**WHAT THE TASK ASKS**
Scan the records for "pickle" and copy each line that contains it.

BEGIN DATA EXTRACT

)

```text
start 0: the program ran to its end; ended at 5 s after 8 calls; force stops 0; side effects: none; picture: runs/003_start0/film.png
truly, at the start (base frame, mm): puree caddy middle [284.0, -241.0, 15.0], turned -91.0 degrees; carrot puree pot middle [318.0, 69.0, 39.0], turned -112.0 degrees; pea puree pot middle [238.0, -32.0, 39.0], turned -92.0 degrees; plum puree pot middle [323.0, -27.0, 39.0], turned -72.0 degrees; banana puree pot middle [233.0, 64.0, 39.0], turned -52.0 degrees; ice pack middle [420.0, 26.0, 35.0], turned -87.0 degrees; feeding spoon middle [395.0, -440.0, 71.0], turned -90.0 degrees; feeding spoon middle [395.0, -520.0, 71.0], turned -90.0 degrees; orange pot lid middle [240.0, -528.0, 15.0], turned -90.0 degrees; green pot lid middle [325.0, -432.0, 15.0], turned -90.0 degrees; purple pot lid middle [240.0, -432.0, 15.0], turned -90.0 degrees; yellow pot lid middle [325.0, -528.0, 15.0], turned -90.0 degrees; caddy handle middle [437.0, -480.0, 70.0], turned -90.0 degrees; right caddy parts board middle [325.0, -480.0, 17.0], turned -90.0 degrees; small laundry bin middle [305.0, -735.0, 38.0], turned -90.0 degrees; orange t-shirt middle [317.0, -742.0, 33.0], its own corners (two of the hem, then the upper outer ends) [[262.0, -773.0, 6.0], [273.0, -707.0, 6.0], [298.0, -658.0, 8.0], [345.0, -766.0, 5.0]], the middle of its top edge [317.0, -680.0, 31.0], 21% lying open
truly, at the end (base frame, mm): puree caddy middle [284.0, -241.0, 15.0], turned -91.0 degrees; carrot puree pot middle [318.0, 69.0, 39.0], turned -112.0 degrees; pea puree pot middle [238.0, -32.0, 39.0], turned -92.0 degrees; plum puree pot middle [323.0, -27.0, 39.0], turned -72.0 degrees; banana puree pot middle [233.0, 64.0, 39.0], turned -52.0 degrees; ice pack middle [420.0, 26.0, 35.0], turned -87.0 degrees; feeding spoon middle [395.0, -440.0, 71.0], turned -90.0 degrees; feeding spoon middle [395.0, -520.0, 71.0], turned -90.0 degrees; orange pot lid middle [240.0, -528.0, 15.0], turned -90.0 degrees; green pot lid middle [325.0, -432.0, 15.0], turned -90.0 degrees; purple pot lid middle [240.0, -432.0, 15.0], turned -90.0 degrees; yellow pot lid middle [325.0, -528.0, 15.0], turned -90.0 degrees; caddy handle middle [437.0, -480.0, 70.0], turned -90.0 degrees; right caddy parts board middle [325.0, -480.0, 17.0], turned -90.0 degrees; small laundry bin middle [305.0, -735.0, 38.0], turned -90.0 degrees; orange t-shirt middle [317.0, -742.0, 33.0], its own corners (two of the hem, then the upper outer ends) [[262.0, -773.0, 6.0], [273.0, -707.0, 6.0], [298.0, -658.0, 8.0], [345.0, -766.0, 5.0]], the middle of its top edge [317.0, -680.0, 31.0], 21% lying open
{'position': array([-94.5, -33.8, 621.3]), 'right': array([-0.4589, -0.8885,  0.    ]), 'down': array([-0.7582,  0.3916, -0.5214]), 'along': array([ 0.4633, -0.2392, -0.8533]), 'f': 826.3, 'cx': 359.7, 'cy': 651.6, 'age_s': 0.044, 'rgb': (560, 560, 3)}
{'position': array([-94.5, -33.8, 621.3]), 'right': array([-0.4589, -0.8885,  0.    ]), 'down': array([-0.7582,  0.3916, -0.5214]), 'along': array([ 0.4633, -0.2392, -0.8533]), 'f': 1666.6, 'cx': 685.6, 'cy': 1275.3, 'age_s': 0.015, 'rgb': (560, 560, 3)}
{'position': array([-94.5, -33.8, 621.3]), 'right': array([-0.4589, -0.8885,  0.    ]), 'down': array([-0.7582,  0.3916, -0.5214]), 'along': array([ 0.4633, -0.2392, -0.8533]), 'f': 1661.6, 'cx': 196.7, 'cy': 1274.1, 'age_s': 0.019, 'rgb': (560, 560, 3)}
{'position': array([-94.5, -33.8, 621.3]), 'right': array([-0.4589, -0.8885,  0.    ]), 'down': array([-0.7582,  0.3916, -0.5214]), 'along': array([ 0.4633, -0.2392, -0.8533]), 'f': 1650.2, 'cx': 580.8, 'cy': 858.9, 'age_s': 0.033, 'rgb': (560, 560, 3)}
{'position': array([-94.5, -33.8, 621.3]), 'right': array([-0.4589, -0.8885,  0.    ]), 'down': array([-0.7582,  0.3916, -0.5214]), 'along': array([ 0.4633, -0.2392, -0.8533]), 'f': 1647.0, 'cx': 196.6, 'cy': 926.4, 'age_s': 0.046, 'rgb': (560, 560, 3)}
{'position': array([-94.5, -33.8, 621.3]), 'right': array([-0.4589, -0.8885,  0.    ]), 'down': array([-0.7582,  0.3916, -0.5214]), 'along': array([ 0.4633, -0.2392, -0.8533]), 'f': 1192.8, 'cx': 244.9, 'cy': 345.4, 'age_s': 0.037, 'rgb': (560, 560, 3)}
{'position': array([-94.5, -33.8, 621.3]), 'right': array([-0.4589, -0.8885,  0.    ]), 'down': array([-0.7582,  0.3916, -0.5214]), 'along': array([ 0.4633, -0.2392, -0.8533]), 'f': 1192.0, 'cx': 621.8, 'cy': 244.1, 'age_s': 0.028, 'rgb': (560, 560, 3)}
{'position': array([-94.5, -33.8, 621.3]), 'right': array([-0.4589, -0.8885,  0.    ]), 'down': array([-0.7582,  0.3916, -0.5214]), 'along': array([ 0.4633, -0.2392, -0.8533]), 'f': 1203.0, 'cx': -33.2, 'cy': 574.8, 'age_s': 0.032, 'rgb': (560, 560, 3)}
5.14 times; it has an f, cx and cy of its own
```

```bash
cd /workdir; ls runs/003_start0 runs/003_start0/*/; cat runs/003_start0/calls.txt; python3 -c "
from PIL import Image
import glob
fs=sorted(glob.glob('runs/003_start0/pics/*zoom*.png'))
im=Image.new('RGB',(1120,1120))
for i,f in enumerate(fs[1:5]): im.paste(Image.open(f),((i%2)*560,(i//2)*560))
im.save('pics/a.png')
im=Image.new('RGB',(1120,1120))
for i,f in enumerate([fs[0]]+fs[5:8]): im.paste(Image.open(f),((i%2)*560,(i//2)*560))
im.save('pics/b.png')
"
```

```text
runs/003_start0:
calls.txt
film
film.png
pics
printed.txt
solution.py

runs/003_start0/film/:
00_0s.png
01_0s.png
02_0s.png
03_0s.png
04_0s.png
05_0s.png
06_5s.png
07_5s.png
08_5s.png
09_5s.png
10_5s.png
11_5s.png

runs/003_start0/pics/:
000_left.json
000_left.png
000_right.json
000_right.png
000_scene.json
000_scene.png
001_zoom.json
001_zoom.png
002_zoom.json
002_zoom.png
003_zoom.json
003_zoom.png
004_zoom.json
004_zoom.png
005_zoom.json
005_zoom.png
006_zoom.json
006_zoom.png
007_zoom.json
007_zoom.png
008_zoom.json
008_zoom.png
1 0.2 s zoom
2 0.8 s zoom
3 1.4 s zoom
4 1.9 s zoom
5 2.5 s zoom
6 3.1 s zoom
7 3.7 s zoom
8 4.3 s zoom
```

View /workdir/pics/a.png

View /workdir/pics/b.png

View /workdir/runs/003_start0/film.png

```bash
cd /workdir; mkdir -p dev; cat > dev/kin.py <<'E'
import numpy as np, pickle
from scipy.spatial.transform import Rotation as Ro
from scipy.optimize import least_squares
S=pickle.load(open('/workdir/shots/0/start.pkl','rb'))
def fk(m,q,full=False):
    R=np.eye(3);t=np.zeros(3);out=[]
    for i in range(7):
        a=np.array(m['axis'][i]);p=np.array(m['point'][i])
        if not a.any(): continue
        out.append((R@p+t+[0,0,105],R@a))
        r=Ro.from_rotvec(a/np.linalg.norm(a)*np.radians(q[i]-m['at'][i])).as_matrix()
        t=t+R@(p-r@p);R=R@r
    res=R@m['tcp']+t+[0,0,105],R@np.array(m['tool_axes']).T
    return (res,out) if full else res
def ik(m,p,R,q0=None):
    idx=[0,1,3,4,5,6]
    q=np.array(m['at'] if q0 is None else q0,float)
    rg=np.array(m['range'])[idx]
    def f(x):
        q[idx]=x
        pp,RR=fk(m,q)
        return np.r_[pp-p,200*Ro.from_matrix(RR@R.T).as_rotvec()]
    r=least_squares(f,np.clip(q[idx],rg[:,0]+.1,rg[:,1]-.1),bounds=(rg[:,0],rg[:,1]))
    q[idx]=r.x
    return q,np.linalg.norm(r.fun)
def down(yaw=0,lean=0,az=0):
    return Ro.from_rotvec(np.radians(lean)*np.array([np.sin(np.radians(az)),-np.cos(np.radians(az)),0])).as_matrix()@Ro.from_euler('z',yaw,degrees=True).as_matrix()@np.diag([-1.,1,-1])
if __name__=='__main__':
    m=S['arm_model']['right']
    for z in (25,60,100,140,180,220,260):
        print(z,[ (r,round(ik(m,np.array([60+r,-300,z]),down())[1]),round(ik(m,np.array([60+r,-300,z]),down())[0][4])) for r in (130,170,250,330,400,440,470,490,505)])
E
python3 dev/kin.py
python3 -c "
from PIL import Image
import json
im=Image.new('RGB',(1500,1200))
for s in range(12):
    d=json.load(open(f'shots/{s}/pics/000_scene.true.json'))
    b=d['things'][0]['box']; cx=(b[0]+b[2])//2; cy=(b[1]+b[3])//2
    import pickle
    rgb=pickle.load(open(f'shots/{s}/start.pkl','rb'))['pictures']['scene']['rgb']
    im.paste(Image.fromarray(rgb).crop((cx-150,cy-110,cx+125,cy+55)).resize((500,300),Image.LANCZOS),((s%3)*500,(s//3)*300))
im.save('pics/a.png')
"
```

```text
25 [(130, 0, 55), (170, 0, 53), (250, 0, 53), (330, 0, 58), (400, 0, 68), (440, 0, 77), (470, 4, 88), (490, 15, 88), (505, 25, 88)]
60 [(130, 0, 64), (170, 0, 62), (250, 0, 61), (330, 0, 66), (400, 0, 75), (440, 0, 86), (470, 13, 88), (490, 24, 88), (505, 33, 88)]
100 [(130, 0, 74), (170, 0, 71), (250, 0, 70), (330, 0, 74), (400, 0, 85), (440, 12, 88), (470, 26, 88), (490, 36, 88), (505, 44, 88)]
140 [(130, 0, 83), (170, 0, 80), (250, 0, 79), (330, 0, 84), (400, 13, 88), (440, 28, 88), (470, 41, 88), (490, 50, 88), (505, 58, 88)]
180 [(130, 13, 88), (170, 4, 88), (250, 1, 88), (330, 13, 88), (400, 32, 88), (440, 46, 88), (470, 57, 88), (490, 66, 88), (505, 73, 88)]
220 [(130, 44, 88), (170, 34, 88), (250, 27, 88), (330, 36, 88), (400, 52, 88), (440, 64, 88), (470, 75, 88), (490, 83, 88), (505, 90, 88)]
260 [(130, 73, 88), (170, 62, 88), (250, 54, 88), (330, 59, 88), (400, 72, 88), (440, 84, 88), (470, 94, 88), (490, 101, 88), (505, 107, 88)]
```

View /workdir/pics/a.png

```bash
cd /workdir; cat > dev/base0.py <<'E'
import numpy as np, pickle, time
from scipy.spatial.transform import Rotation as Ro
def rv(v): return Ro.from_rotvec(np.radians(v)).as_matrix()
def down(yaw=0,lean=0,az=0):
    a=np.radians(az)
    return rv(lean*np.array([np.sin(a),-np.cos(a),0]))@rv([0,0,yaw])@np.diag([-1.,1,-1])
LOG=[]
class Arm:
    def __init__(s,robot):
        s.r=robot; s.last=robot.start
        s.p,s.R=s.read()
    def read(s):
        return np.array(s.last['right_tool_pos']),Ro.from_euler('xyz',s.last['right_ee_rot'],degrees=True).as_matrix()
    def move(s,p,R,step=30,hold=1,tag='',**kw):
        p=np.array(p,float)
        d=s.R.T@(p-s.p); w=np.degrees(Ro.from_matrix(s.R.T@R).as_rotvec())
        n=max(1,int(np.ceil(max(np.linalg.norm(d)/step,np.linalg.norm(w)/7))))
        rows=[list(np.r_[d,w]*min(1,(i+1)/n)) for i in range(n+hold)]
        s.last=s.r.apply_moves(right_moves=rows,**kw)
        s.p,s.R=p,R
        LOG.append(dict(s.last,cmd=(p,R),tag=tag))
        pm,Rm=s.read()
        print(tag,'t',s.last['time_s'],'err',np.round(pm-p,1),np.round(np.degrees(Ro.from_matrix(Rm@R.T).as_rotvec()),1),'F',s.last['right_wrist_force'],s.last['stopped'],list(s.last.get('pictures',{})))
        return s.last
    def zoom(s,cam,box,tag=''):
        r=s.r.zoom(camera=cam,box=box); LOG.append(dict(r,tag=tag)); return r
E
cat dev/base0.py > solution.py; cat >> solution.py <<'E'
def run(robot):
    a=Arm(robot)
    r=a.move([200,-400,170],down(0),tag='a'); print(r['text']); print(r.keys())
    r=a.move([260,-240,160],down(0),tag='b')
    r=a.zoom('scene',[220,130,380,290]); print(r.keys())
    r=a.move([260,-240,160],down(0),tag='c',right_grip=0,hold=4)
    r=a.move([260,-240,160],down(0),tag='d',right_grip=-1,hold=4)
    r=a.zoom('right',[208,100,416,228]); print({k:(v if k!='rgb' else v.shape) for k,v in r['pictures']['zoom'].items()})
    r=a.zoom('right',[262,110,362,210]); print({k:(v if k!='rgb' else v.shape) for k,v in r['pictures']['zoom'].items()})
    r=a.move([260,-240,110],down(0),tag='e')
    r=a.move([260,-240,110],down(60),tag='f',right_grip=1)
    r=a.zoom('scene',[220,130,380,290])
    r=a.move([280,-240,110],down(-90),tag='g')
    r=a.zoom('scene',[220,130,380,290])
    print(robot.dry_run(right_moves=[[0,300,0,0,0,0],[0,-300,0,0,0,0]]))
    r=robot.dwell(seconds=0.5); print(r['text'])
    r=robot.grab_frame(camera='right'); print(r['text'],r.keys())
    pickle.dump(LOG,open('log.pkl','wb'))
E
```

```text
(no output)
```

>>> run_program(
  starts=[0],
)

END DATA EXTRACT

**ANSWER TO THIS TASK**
import numpy as np, pickle
S=pickle.load(open('/workdir/shots/0/start.pkl','rb'))
    import pickle
    rgb=pickle.load(open(f'shots/{s}/start.pkl','rb'))['pictures']['scene']['rgb']
import numpy as np, pickle, time
    pickle.dump(LOG,open('log.pkl','wb'))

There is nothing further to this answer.